Tears welled in her daughter’s eyes. “Then what?”
“We’ll appeal to the white witches,” Frida blurted, then galloped to the next hill, the stronghold getting smaller the farther they traveled. She didn’t know if the goddesses would help, but she was out of options.
Angeline’s eyes widened. “What can they do?”
Frida stopped as she reached the top of the next hill and cast a woeful glace at the stronghold once more. “Help us defeat Cenric, so we can return.”
Gunnar sheathed his sword and crossed his arms with a scowl. “I don’t want to return after the way our tribe turned their backs on us.”
Angeline put a hand on his arm, giving him a pleading look. “But we belong with our own kind.”
Gunnar’s eyes softened as he grasped Angeline’s hand. “They’re not our kind. They’re cowards.”
How had Frida not noticed such familiarity between the two before? No wonder Gunnar had stood up for them. They were in love. Frida had never cared much for the young stallion, mostly because he looked too much like his older brother, with auburn hair and a smattering of freckles on his pale face, but that’s where their similarities ended.

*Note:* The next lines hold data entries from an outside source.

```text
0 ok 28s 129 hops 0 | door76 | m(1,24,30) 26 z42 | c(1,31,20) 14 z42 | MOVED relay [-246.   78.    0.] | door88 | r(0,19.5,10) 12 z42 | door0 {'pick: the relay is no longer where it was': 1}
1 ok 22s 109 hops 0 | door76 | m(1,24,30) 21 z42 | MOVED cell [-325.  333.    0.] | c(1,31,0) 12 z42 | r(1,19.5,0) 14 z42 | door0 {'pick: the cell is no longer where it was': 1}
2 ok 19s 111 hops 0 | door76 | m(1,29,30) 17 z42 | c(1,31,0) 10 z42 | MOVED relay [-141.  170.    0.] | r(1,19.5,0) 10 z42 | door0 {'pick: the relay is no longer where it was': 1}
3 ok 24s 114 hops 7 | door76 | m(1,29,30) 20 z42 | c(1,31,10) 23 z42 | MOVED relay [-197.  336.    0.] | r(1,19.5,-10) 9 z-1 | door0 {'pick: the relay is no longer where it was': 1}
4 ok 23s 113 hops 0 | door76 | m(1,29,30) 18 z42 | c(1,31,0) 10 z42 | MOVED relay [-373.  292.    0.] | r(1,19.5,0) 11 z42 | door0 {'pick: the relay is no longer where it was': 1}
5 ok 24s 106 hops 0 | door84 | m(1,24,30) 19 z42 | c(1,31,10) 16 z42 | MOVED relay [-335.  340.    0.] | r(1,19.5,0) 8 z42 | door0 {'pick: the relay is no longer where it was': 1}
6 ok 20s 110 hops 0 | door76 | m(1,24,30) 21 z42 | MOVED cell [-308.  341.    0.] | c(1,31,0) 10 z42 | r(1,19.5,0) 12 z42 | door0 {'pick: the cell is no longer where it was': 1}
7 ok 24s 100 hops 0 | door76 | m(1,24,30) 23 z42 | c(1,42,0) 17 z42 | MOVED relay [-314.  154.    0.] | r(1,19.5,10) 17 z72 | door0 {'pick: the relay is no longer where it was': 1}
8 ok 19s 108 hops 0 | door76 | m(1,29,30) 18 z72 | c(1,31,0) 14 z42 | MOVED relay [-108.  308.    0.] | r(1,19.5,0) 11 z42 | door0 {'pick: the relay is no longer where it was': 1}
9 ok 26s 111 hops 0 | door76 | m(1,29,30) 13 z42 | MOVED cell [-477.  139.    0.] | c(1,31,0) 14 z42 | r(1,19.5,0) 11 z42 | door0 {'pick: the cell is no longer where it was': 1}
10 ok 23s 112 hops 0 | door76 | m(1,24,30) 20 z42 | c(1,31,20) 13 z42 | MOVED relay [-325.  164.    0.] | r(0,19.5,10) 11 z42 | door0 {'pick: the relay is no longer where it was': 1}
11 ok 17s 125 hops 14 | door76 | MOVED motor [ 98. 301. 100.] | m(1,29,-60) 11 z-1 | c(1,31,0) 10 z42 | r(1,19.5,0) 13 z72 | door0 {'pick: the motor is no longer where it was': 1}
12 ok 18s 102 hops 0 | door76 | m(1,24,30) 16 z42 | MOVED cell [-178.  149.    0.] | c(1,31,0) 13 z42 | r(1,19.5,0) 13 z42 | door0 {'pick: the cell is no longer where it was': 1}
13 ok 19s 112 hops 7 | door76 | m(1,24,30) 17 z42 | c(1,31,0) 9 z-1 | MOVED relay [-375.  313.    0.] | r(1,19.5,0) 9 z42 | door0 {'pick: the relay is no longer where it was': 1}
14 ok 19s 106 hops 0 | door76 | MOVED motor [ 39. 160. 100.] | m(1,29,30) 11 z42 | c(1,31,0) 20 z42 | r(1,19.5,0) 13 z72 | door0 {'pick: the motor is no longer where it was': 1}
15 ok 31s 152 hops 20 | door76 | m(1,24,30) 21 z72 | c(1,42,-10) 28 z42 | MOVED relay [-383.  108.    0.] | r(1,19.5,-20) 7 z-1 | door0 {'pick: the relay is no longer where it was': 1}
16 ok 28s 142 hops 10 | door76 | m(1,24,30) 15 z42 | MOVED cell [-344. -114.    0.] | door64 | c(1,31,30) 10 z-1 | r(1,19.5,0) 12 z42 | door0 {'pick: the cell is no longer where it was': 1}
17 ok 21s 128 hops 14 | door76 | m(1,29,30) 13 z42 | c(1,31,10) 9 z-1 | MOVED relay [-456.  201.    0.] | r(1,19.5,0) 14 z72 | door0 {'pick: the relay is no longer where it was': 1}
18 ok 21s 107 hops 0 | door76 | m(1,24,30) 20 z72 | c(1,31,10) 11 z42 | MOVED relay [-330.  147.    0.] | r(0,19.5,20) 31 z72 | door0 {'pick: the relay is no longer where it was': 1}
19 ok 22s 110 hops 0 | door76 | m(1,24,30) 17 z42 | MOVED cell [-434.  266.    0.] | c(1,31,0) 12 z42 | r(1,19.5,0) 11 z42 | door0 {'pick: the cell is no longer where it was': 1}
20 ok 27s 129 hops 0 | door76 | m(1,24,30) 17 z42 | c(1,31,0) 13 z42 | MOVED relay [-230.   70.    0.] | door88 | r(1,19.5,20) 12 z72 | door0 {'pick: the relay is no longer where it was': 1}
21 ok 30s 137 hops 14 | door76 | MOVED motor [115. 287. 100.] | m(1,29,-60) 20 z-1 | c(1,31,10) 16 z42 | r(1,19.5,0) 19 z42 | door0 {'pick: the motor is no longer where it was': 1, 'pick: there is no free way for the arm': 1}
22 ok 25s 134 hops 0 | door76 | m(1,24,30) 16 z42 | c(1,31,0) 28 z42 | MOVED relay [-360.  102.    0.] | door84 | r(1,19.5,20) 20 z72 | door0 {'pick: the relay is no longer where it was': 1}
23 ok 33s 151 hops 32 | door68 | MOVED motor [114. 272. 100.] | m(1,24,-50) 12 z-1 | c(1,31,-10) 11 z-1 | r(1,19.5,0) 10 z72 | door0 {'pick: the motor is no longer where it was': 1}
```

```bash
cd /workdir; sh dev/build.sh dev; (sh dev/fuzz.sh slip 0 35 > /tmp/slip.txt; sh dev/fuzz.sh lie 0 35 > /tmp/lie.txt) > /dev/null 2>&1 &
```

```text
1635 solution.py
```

Gunnar had always been kind and fair. It was a shame he hadn’t inherited the crown.
Angeline visibly swallowed while squeezing Gunnar’s arm. “You’ll change your mind.”
His features hardened. “I won’t.”
A cacophony of bloodcurdling howls reverberated from the forest before suddenly going silent.
Frida froze, a jolt of fear zinging up her spine.
“Do you hear that?” Angeline cried out.
Frida stumbled back while staring at the trees as they turned blacker and blacker. Was her imagination playing tricks on her?
“We should go.” She spoke out of the corner of her mouth as the blackness leached off the trees like tar, spreading across the ground in front of the fortress like a lengthening shadow.
“Mother,” Angeline hissed as that shadow crept up the stronghold walls. “What’s that?”
“I-I don’t know.”
“It looks like a mudslide!” Gunnar blurted.
“No, not a mudslide,” Frida breathed. “Demon spiders as far as the eye can see.” Frida knew they should run, but she was paralyzed with fear, her hooves rooted to the spot.
Angeline’s hands flew to her mouth. “What do we do?”
Molten lava pumped through Frida’s veins, triggering her survival instincts. She grabbed her daughter’s shoulder. “Run.”
“But Itarian,” Angeline protested.
“They’re lost,” Gunnar said, his chest rapidly rising and falling, “and we will be, too, if we don’t hurry.”
Frida sucked in a scream when the shadow rolled over the centaur stronghold like a tidal surge, stripping the bark off the fortress’s logs until it looked like bones. The terrified neighs of its inhabitants were silenced within a matter of seconds. Then she turned tail and ran, her daughter and Gunnar flanking her. They ran all night until their sides ached and their chests heaved for breath. They didn’t stop to sleep or drink. They just ran until Frida feared her heart would give out from fear.